Why do circular imports cause problems with object identity using `isinstance`?

Question

After a few hours of isolating a bug, I have come up with the following MCVE example to demonstrate the problem I've had:

a.py:

from b import get_foo_indirectly

class Foo:
    pass

if __name__ == '__main__':
    print("Indirect:", isinstance(get_foo_indirectly(), Foo))
    print("Direct:", isinstance(Foo(), Foo))

b.py:

def get_foo_indirectly():
    from a import Foo
    return Foo()

The expected output of a.py is:

Indirect: True
Direct: True

The actual output is:

Indirect: False
Direct: True

Moreover, if I create a separate module c.py, the output is as expected:

from a import Foo
from b import get_foo_indirectly

if __name__ == '__main__':
    print("Indirect:", isinstance(get_foo_indirectly(), Foo))
    print("Direct:", isinstance(Foo(), Foo))

Clearly, the interaction between isinstance and the import machinery is not behaving quite like I expected it to. It seems like the use of circular imports has bitten me hard. Why? Is this Python's expected behavior?

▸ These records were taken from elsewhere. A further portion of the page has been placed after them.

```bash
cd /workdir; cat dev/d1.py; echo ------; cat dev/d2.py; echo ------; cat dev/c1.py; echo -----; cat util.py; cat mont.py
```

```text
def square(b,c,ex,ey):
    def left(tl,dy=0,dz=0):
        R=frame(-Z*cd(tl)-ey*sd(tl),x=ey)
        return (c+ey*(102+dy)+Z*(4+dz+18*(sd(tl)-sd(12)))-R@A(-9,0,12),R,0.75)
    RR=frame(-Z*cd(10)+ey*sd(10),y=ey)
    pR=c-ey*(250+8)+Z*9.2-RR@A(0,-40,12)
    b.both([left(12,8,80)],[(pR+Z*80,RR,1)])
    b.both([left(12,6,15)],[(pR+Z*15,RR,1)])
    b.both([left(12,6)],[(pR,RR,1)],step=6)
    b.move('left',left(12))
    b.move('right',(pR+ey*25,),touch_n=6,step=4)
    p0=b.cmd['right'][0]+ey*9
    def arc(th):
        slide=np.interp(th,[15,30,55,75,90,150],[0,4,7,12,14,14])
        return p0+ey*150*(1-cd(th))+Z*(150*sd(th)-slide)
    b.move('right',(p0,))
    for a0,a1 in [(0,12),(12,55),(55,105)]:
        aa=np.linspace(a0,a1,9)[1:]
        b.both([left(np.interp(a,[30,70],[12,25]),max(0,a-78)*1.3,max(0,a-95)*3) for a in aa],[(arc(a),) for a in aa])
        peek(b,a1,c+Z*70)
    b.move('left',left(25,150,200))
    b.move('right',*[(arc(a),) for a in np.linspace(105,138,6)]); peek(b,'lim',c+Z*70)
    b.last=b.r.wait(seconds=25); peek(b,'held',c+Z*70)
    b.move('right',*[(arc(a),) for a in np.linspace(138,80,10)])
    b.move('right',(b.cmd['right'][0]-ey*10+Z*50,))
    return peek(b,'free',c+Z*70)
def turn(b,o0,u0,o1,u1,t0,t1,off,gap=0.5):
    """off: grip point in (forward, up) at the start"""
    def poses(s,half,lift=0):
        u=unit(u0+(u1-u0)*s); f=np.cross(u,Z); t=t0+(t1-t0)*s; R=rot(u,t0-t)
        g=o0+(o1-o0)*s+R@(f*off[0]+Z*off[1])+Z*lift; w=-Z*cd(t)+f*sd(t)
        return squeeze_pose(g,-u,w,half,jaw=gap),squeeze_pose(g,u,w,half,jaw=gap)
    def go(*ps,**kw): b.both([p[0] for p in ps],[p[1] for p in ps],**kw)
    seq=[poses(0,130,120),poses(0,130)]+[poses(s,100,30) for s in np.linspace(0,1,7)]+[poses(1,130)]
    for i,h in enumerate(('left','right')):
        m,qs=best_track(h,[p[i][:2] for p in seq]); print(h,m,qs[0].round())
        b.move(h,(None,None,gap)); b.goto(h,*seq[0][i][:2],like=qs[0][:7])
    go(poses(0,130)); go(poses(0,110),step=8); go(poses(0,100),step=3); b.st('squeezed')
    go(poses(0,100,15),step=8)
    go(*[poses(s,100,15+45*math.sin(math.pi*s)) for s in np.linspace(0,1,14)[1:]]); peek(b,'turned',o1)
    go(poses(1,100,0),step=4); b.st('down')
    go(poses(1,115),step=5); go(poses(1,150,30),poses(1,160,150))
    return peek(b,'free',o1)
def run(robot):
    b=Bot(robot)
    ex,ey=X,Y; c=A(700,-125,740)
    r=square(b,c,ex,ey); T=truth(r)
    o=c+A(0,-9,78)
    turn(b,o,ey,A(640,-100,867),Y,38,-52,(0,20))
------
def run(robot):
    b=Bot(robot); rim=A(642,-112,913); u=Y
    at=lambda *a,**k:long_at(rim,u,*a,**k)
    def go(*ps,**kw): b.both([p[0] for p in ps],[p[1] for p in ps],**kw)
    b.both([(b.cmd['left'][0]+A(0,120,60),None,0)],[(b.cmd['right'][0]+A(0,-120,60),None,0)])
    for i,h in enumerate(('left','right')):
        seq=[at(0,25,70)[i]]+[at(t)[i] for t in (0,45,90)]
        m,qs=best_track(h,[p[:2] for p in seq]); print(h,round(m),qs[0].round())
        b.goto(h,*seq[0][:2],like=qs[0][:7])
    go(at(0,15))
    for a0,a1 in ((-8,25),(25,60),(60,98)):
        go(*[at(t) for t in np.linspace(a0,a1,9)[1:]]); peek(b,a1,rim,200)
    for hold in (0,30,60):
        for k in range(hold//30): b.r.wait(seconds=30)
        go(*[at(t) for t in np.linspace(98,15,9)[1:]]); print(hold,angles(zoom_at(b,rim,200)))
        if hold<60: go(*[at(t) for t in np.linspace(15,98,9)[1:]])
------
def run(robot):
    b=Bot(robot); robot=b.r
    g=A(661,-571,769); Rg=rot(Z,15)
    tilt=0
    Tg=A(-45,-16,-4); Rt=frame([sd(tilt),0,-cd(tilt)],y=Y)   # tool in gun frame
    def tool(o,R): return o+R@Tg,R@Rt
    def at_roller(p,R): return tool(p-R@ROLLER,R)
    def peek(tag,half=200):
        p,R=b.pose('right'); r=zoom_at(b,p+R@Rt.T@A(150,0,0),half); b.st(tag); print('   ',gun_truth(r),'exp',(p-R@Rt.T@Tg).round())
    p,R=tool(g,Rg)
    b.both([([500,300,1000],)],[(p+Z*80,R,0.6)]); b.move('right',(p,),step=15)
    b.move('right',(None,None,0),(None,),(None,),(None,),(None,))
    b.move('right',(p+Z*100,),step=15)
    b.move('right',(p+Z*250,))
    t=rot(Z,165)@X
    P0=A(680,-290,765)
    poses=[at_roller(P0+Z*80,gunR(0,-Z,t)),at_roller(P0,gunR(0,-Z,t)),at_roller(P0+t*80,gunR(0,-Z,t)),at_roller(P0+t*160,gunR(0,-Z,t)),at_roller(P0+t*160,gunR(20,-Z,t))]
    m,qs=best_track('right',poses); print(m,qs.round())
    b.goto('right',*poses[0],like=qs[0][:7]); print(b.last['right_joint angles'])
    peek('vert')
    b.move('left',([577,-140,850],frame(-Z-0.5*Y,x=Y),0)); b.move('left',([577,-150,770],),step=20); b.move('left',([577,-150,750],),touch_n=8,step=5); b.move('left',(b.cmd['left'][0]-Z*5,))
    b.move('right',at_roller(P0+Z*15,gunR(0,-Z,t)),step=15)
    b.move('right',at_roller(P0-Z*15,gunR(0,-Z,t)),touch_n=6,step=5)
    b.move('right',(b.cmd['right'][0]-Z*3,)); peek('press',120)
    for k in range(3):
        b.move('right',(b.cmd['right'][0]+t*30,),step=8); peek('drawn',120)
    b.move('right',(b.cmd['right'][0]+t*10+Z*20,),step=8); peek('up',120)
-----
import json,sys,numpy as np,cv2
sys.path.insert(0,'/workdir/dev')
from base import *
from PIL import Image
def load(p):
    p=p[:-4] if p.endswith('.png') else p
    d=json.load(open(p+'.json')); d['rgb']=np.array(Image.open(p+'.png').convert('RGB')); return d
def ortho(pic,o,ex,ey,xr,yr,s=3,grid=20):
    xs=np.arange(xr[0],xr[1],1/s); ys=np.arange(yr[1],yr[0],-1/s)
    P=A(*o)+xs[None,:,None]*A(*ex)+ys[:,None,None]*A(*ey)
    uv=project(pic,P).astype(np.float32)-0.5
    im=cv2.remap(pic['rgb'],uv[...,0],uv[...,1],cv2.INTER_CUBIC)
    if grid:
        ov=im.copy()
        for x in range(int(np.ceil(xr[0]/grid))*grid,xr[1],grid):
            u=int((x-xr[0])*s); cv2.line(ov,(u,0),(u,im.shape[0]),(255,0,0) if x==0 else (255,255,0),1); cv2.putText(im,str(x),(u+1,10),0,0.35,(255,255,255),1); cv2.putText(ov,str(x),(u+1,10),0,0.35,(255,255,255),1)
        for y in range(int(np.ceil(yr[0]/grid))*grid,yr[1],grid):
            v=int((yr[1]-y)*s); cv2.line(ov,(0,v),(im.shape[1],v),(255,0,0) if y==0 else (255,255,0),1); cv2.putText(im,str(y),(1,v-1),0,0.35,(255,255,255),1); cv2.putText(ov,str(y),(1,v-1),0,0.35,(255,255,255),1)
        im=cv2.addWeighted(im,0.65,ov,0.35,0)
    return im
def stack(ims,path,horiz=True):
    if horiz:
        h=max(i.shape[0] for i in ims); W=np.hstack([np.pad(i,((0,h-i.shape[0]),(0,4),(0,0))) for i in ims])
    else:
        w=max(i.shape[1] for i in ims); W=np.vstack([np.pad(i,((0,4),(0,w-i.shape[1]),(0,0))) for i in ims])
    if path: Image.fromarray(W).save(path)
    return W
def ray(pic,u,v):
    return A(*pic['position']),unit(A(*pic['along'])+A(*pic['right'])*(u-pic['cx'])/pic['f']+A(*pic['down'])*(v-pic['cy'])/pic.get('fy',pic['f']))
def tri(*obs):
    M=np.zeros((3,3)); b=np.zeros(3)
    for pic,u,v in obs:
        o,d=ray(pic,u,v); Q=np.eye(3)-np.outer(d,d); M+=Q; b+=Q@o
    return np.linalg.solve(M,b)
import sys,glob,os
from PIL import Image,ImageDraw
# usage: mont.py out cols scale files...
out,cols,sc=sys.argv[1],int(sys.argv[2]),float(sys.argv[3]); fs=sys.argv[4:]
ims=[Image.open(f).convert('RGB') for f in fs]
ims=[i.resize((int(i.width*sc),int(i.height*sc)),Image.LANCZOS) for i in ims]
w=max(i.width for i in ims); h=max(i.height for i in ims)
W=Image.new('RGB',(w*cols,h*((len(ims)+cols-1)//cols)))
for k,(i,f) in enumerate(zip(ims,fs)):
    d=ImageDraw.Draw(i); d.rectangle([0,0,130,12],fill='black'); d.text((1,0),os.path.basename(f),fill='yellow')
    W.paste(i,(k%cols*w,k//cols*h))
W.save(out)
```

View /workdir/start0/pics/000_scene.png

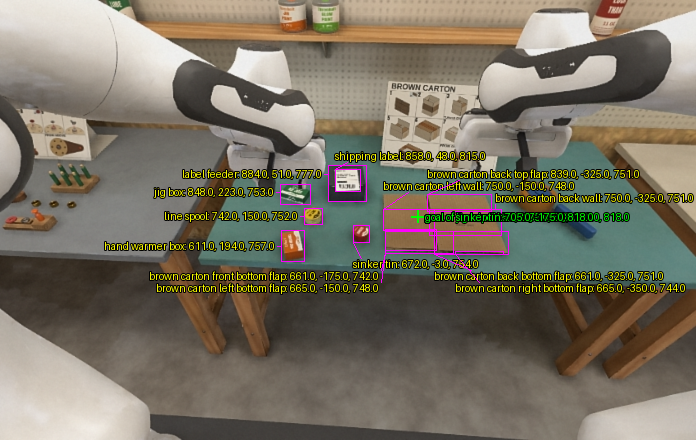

Note that this is very oversimplified of the actual context in which I encountered this behavior; modules a and b were both large modules, and b was separated because it had a distinct purpose from a. Now that I've seen the consequences of circular imports, I will probably combine them, perhaps relegating some of the long-winded behavior in b.

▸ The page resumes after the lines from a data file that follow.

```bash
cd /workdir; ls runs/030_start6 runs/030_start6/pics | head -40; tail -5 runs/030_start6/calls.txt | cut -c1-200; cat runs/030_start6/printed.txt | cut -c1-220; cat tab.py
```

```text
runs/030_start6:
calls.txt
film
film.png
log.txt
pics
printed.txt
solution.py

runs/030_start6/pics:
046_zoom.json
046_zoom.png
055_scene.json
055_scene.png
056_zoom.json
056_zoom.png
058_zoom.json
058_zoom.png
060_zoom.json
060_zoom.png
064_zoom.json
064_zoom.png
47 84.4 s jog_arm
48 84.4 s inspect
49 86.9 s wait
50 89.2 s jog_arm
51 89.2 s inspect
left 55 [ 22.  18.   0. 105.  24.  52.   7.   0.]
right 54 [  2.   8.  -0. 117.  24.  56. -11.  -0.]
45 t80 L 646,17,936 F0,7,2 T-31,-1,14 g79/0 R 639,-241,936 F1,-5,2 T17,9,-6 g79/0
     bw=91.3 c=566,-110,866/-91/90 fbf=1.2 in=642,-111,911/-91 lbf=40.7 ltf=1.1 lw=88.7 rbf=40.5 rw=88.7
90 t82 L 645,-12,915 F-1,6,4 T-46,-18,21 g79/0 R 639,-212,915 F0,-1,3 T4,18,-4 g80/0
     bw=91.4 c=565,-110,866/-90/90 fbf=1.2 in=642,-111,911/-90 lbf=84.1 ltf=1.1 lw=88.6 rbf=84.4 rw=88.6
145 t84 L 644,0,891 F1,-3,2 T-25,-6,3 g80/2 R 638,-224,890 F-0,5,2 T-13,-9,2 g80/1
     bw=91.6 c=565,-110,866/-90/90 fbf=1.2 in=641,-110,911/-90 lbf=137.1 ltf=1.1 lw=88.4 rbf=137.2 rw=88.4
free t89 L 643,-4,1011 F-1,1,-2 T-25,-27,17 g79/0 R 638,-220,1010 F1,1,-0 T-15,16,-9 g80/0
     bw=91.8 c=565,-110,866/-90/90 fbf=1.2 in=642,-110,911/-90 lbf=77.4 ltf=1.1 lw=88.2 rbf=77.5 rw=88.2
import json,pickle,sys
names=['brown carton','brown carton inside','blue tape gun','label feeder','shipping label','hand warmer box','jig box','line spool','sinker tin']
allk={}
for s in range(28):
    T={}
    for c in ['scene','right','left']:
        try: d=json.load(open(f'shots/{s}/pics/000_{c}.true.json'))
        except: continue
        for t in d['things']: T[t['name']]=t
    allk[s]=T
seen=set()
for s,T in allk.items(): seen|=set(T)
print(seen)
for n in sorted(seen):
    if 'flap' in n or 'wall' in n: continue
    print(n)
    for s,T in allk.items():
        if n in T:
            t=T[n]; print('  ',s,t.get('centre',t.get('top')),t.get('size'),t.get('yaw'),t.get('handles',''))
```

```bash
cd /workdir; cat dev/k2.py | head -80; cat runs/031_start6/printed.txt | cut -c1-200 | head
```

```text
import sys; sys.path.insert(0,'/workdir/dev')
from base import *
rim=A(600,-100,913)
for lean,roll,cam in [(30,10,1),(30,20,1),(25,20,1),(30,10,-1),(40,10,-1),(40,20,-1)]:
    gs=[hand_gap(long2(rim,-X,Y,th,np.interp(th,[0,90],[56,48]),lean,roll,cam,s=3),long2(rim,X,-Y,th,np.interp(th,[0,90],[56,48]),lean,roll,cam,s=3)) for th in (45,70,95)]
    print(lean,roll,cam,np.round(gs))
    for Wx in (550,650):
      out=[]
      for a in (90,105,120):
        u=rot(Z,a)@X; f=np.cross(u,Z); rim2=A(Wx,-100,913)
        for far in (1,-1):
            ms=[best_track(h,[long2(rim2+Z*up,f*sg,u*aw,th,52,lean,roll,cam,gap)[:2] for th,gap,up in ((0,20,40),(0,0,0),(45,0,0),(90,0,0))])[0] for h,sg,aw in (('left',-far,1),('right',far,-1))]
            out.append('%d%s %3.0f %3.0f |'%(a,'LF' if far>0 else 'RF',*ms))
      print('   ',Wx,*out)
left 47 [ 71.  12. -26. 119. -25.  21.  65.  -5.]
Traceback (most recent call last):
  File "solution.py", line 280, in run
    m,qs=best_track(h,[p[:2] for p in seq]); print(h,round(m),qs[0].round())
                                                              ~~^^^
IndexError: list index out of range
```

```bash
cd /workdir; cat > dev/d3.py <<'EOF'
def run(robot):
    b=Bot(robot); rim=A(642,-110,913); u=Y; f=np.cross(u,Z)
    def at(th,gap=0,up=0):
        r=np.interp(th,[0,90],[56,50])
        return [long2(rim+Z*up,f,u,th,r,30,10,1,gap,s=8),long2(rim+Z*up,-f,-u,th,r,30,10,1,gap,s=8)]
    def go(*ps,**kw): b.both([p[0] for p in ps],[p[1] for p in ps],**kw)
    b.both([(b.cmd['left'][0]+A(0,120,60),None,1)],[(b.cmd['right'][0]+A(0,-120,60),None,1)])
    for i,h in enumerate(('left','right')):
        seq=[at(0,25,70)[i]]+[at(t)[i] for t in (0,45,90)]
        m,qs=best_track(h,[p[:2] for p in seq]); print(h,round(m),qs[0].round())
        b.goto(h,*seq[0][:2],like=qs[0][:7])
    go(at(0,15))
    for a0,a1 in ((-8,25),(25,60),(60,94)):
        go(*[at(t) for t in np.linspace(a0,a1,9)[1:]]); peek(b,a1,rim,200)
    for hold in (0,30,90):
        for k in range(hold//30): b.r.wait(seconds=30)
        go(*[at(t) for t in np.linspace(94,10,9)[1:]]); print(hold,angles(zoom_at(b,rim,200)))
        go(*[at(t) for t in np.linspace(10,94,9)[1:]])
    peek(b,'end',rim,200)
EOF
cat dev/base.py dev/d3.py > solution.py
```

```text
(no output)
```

@ehacinom Because of the nature of circular imports (though I clearly do not understand it completely); if you import `a` in `b` and `b` in `a` at the same time, you get an error: `ImportError: cannot import name 'get_foo_indirectly' from 'b'` — Graham, Dec 06 '18 at 19:27
If you print off `Foo()` in `a.py` you get `__main__.Foo instance`. If you print off `Foo()` in `b.py` you get `a.Foo instance` — ehacinom, Dec 06 '18 at 19:31
This is a duplicate of [python namespace: __main__.Class not isinstance of package.Class](https://stackoverflow.com/questions/15159854/python-namespace-main-class-not-isinstance-of-package-class) — MEE, Dec 06 '18 at 19:38
@John Good find. However, my example is more succinct, and asks a more general question. I'm not sure if it's worth marking as a duplicate (though you and anyone else can certainly flag and vote to close as a duplicate if you feel differently.) — Graham, Dec 06 '18 at 19:43

score 8 · Accepted Answer · answered Dec 06 '18 at 19:41

8

When you run a Python script it automatically assumes the name __main__. At the time you imported a.py in b.py Python assumed the usual module name (i.e. the name of the file), and at runtime Python changed to __main__ because it's the entry point script; so, it's like the Foo class was declared in two different places: the __main__ module and the a module.

You're then comparing an instance of a.Foo (created inside get_foo_indirectly) and __main__.Foo.

This was already discussed here.

If you need to do circular imports, don't put the entry point script in the loop. This way you avoid this --very consusing-- behaviour of Python.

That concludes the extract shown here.